Understanding Sample Sizes in Data
Feb. 10, 2026
Jay Stadelman
On the City Health Dashboard, some metrics are based on data from national surveys like the Behavioral Risk Factor Surveillance System (BRFSS) and the American Community Survey (ACS), which attempt to characterize the health and social conditions of the whole country, and also jurisdictions within it, by asking questions of a representative sample of people. In this blog, we will explain how samples can generate accurate estimates when using a representative sampling frame and explore how the size of a sample affects the quality of the data produced by surveys.
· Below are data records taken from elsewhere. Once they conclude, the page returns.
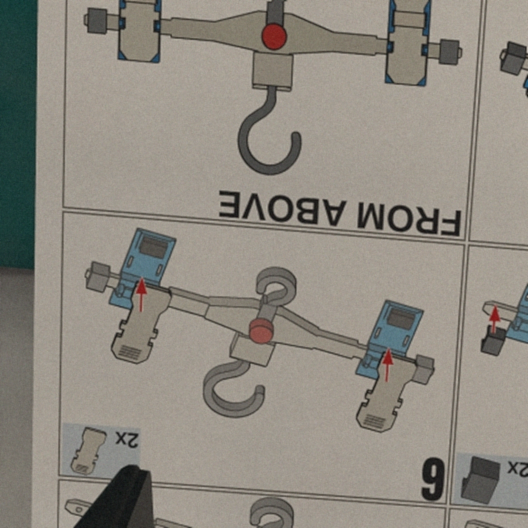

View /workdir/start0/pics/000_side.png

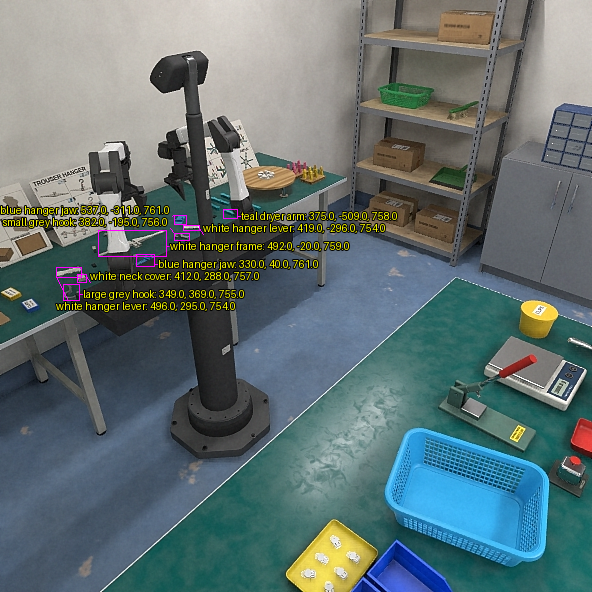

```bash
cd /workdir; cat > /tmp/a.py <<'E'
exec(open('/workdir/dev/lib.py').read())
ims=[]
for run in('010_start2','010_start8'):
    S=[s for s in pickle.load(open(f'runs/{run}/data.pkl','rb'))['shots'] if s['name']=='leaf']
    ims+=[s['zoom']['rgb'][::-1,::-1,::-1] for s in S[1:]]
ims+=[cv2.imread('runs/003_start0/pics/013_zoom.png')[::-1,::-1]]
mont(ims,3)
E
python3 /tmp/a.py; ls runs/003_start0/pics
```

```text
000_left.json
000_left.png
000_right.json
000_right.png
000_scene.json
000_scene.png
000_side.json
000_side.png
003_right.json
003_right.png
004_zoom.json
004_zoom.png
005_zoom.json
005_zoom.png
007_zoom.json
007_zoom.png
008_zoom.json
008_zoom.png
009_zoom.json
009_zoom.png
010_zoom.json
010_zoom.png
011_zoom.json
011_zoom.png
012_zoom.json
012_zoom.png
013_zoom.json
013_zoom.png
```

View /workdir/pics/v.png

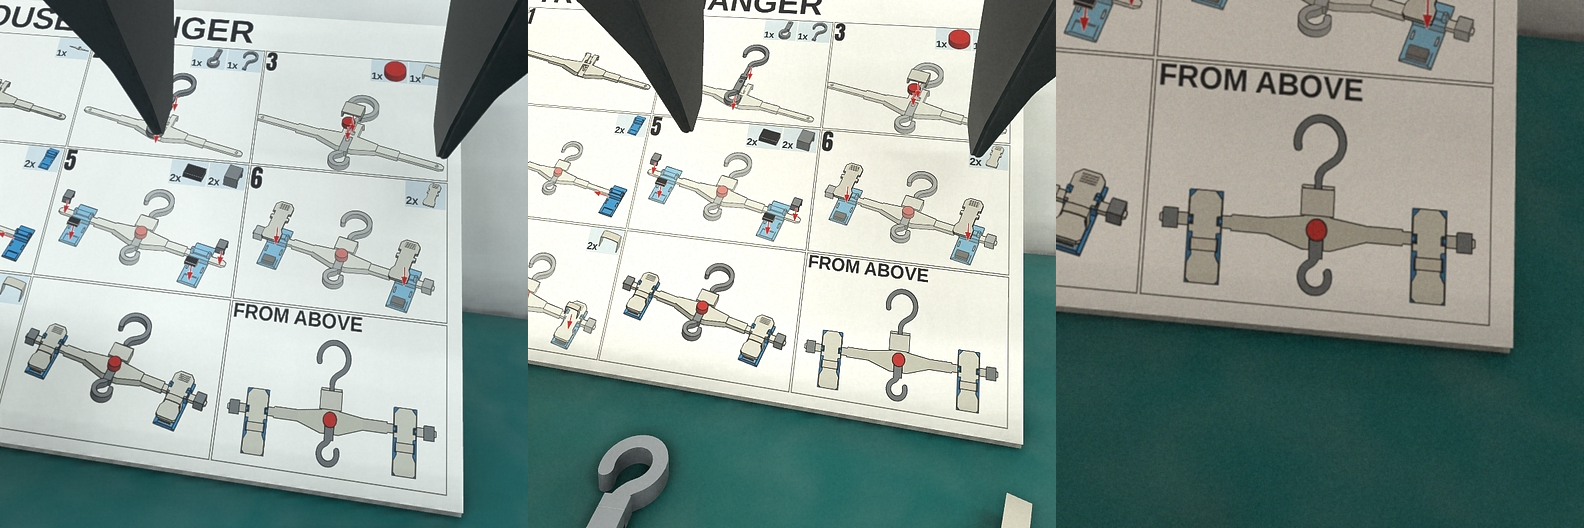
How small samples can cause big swings
Imagine you have a bag of 100 marbles, 20 red and 80 green. The red marbles represent people with a particular disease. If you randomly pull two marbles from the mix, and happen to get one red and one green, you might think 1 of every 2 people has the disease. But if you pull 50 marbles, you are more likely to get a ratio that resembles the actual ratio in the whole bag. As sample size grows, the information in the sample gets closer to accurately representing what’s going on in the population. In other words, larger samples give more accurate and reliable results, while smaller samples are more volatile and prone to inaccuracies.
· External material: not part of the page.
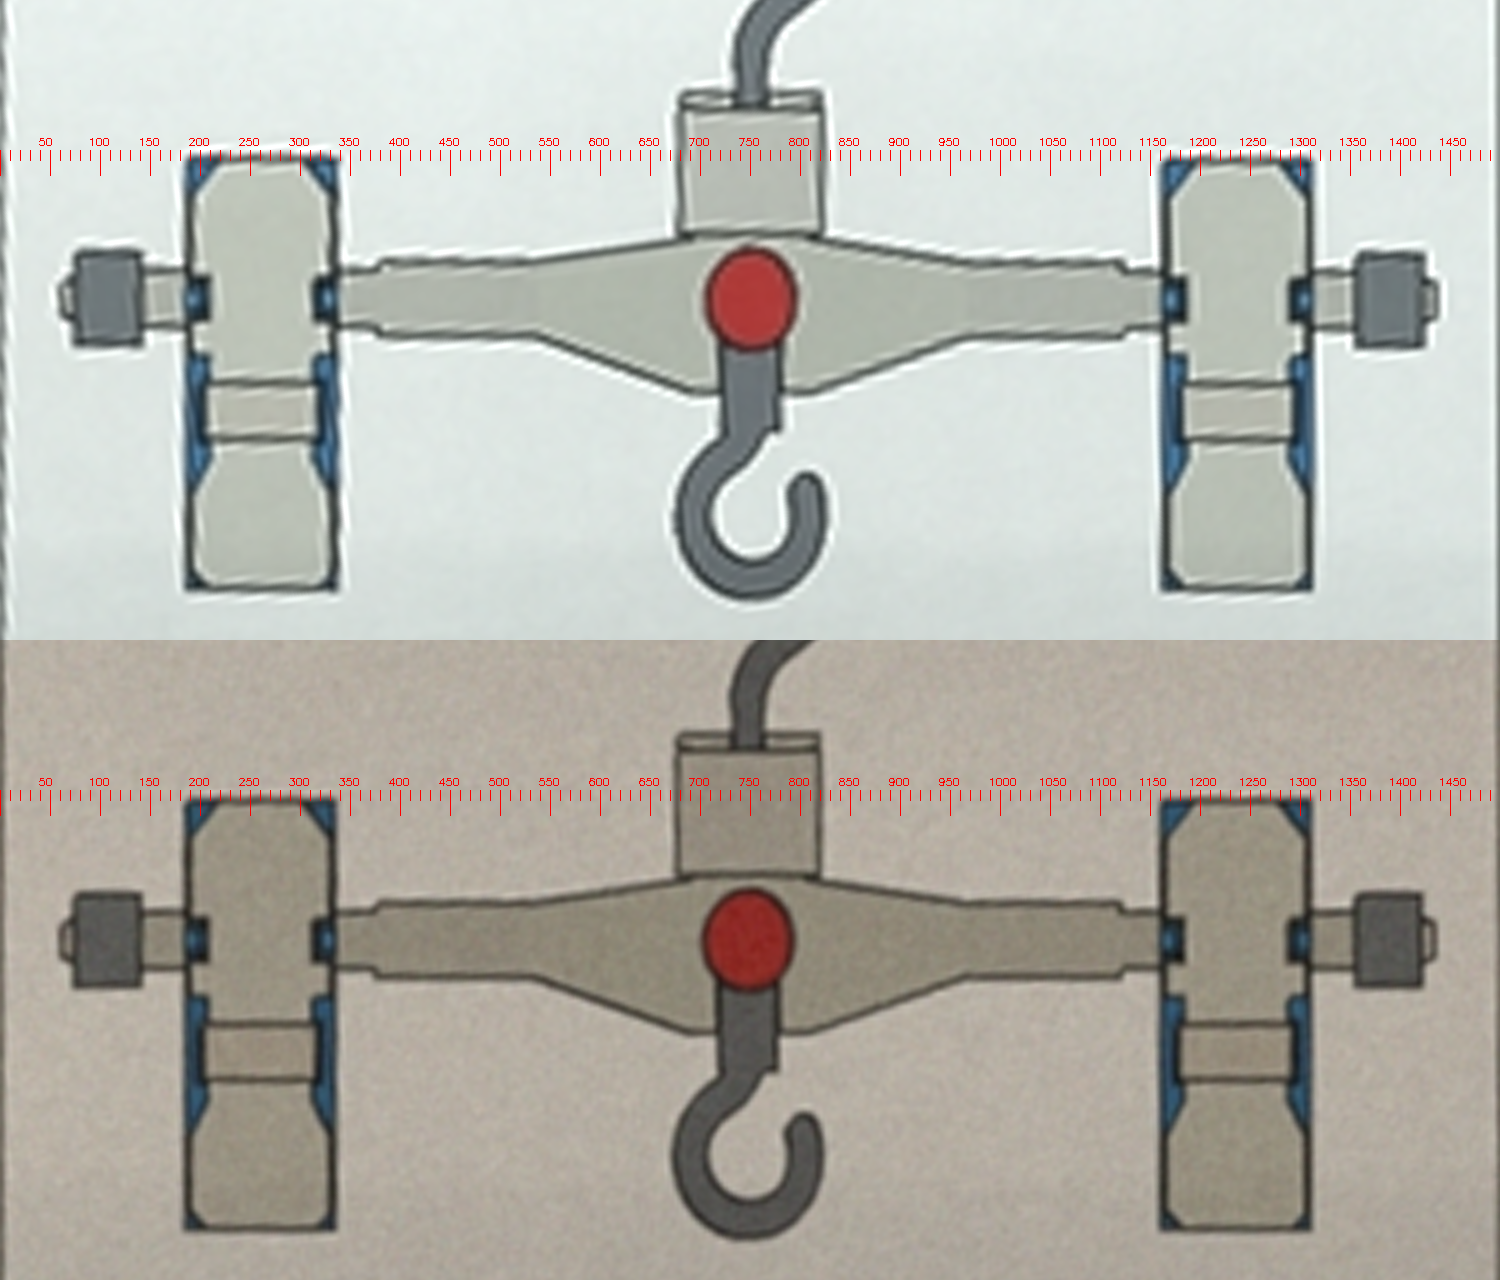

So why don’t we just survey more people? Public health surveys are resource-intensive. They require sophisticated logistics, many hours of work, and highly trained, detailed-oriented staff, making them quite expensive to conduct. Sometimes we may want to draw a larger sample, but cannot afford to do so.
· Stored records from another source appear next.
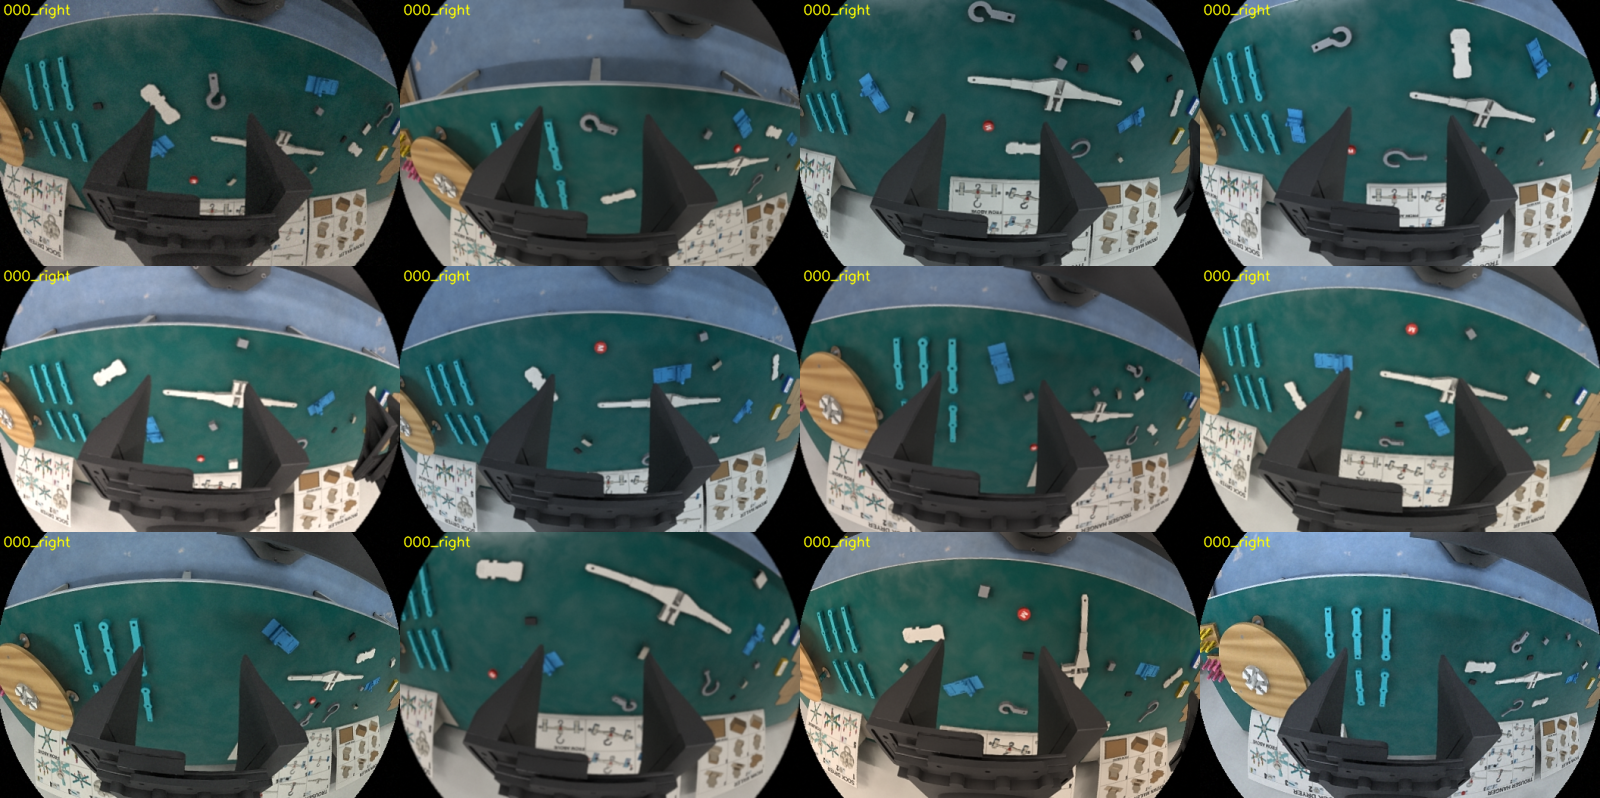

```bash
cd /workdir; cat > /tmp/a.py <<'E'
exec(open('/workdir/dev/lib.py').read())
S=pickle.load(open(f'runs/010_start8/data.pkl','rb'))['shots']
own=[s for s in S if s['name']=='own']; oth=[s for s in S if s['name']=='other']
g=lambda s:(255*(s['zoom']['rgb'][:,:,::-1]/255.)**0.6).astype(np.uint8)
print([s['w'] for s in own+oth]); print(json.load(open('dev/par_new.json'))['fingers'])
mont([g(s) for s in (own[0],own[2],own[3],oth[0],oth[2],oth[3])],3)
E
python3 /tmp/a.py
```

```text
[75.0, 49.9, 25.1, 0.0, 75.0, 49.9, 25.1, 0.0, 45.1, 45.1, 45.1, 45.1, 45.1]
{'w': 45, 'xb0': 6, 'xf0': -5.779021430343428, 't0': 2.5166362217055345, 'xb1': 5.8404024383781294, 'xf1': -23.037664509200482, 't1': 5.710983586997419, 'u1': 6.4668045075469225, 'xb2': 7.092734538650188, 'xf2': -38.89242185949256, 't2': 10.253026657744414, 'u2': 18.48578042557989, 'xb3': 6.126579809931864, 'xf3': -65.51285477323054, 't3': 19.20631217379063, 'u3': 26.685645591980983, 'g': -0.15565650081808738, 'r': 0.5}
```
What do data scientists do to address small sample sizes?
Public health agencies encourage caution when interpreting statistics based on small samples. But it’s incorrect to assume that all metric estimates calculated based on small samples are inaccurate. Data scientists can compensate for small sample sizes in numerous ways, employing more advanced methods to smooth out some of the uncertainty.
One of those advanced methods includes making sure that the sample - regardless of its size - closely resembles the population from which it’s drawn. Data scientists first use techniques to make sure the sample is drawn from a broader population so that everyone had a chance of being selected. This generally results in samples that reflect the same percentage as the broader population of people by race and ethnicity, sex, education, wealth, geographic, and other groups. If they are successful, the data scientists will have generated what is known as a ‘representative’ sample. Representative samples, even if small, are often successful in producing accurate and realizable metric estimates.
What can data users do?
Both producers and consumers of statistics need to exercise care in working with datasets produced via small samples. If an estimate looks wrong, and you know it’s based on a small sample, the estimate might have been influenced by the sample size.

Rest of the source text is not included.